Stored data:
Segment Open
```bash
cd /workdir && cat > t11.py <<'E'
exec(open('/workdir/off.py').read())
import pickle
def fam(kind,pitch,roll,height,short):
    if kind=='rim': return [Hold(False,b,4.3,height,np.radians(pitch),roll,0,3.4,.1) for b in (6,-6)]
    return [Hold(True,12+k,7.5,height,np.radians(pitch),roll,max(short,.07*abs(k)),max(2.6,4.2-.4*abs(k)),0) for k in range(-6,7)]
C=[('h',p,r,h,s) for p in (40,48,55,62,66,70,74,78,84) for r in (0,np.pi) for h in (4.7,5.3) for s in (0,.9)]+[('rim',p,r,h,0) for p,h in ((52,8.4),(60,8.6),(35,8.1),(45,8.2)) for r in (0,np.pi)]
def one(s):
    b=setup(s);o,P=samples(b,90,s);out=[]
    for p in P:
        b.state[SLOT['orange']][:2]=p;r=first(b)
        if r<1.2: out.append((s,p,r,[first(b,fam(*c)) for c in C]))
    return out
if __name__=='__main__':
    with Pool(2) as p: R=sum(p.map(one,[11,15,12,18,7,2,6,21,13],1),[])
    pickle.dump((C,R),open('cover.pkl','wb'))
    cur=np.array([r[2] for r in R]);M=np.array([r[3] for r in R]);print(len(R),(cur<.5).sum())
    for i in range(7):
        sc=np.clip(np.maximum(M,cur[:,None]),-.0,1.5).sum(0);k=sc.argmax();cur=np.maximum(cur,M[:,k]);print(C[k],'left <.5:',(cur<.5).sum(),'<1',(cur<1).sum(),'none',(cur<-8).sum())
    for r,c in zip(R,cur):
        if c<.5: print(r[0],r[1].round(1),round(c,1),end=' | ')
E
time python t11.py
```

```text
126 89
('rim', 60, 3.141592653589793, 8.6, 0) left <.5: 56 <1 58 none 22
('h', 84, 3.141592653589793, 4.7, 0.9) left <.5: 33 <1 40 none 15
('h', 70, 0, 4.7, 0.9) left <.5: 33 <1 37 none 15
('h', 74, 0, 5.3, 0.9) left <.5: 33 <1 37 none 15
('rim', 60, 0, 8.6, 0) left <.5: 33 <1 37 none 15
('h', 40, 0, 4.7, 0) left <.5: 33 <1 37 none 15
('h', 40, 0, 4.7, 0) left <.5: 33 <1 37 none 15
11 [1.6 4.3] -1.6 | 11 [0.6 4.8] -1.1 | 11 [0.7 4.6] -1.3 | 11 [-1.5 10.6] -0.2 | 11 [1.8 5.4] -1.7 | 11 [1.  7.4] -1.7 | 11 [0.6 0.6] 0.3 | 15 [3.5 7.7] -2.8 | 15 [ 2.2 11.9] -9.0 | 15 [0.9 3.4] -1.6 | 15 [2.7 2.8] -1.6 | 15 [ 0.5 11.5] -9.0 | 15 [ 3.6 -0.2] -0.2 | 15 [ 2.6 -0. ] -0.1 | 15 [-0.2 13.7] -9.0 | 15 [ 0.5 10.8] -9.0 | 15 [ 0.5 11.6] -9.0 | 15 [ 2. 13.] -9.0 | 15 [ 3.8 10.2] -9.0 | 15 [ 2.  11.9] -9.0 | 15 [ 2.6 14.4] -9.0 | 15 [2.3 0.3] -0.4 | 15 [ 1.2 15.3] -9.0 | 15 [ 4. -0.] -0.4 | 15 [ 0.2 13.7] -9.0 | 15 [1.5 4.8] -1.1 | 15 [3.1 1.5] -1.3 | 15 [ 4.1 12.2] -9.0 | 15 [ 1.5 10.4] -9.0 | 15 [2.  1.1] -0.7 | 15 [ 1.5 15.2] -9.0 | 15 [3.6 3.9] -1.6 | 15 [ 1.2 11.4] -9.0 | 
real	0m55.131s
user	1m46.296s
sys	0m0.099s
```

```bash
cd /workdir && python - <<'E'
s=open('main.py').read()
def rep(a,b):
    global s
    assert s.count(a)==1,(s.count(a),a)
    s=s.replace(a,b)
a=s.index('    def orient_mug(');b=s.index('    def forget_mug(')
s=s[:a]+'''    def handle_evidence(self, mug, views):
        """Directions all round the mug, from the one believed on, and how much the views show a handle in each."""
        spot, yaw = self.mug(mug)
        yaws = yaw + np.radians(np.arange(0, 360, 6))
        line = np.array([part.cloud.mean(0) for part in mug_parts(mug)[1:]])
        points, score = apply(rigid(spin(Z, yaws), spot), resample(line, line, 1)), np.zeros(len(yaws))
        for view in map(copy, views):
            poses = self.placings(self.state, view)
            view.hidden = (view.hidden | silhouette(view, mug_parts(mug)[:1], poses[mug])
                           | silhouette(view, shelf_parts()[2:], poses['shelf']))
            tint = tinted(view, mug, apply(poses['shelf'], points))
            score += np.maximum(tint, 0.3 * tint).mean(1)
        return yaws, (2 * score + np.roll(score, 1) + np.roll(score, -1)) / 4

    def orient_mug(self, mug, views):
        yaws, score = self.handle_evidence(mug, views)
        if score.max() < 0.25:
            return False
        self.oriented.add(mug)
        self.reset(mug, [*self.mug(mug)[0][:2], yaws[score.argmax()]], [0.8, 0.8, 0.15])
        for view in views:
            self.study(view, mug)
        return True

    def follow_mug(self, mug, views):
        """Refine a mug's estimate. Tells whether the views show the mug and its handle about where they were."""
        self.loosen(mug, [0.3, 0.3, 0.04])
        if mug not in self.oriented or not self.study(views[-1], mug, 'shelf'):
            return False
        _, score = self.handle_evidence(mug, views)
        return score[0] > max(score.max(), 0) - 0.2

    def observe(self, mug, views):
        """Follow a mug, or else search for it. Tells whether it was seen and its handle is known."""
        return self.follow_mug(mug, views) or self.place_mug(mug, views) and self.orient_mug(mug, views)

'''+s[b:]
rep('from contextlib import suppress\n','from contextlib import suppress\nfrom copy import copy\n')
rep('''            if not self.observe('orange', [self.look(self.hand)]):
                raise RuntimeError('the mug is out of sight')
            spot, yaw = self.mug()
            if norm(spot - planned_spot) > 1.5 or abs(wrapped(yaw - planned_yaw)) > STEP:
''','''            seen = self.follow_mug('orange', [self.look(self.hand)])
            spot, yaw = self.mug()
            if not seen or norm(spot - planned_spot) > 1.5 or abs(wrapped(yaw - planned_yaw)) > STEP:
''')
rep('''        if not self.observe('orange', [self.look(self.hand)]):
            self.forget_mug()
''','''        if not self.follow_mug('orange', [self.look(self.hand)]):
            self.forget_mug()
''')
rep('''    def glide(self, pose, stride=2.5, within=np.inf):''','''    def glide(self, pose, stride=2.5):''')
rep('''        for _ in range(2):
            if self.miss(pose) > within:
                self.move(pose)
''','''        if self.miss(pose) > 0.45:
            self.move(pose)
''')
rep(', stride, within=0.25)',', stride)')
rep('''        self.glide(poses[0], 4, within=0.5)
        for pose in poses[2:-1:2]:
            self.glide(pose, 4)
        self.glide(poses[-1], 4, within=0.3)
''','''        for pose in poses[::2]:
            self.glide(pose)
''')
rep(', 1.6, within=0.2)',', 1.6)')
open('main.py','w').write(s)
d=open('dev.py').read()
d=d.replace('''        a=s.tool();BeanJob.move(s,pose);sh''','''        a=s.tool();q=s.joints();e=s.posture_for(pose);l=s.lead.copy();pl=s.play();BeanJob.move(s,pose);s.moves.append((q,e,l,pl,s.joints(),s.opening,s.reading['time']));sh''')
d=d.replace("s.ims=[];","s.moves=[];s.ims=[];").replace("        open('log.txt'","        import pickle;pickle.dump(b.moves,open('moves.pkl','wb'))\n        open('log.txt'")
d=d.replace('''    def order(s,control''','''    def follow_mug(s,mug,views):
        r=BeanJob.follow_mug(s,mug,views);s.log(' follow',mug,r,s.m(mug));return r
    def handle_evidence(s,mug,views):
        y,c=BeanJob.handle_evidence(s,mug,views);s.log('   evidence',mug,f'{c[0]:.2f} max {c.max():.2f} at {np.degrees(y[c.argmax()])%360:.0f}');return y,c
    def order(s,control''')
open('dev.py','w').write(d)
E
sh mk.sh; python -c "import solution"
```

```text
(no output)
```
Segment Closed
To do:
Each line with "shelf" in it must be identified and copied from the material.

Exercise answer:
                           | silhouette(view, shelf_parts()[2:], poses['shelf']))
            tint = tinted(view, mug, apply(poses['shelf'], points))
        if mug not in self.oriented or not self.study(views[-1], mug, 'shelf'):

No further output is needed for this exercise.